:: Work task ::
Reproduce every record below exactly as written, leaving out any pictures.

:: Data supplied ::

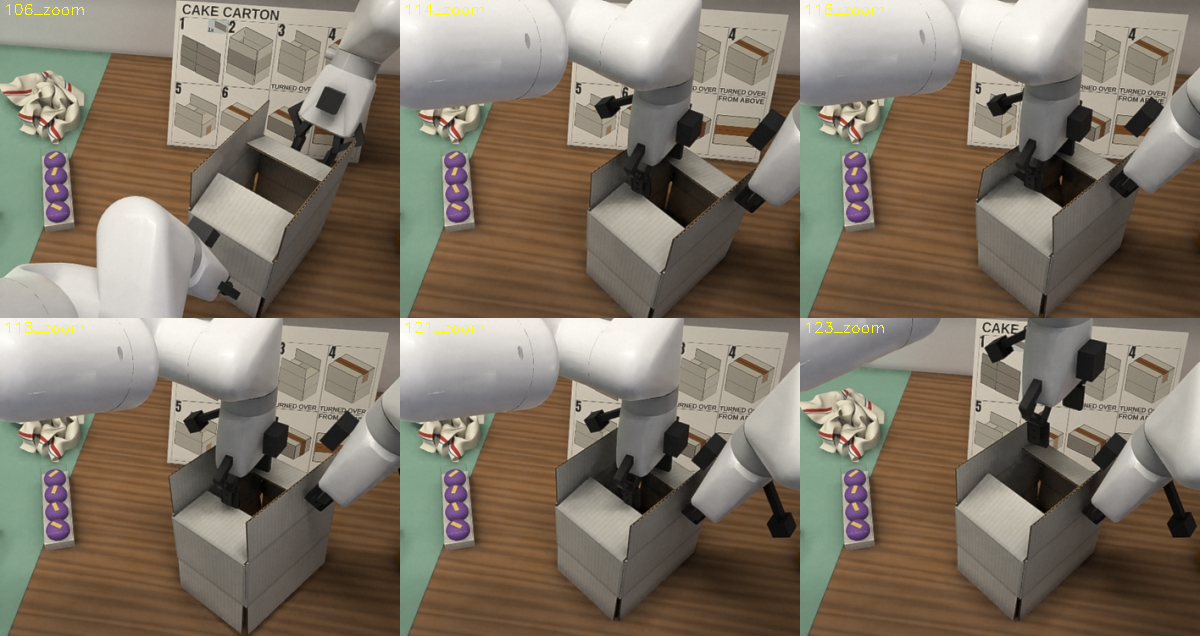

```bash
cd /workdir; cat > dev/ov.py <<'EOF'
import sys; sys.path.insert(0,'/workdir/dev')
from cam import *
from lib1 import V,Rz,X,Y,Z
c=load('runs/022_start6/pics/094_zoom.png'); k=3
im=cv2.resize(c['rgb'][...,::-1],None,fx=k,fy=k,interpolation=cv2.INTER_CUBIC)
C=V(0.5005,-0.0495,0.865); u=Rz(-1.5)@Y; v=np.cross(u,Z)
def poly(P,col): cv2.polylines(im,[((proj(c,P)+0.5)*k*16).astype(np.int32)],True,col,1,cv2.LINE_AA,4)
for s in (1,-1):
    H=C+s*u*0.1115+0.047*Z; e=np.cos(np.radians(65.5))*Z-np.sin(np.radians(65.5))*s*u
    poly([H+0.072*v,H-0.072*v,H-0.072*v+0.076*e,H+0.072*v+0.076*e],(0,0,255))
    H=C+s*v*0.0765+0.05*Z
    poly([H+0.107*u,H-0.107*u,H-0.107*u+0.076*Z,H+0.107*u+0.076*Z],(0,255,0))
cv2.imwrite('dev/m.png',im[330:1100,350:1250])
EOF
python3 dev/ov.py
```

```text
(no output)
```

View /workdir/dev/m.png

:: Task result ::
```bash
cd /workdir; cat > dev/ov.py <<'EOF'
import sys; sys.path.insert(0,'/workdir/dev')
from cam import *
from lib1 import V,Rz,X,Y,Z
c=load('runs/022_start6/pics/094_zoom.png'); k=3
im=cv2.resize(c['rgb'][...,::-1],None,fx=k,fy=k,interpolation=cv2.INTER_CUBIC)
C=V(0.5005,-0.0495,0.865); u=Rz(-1.5)@Y; v=np.cross(u,Z)
def poly(P,col): cv2.polylines(im,[((proj(c,P)+0.5)*k*16).astype(np.int32)],True,col,1,cv2.LINE_AA,4)
for s in (1,-1):
    H=C+s*u*0.1115+0.047*Z; e=np.cos(np.radians(65.5))*Z-np.sin(np.radians(65.5))*s*u
    poly([H+0.072*v,H-0.072*v,H-0.072*v+0.076*e,H+0.072*v+0.076*e],(0,0,255))
    H=C+s*v*0.0765+0.05*Z
    poly([H+0.107*u,H-0.107*u,H-0.107*u+0.076*Z,H+0.107*u+0.076*Z],(0,255,0))
cv2.imwrite('dev/m.png',im[330:1100,350:1250])
EOF
python3 dev/ov.py
```

```text
(no output)
```

View /workdir/dev/m.png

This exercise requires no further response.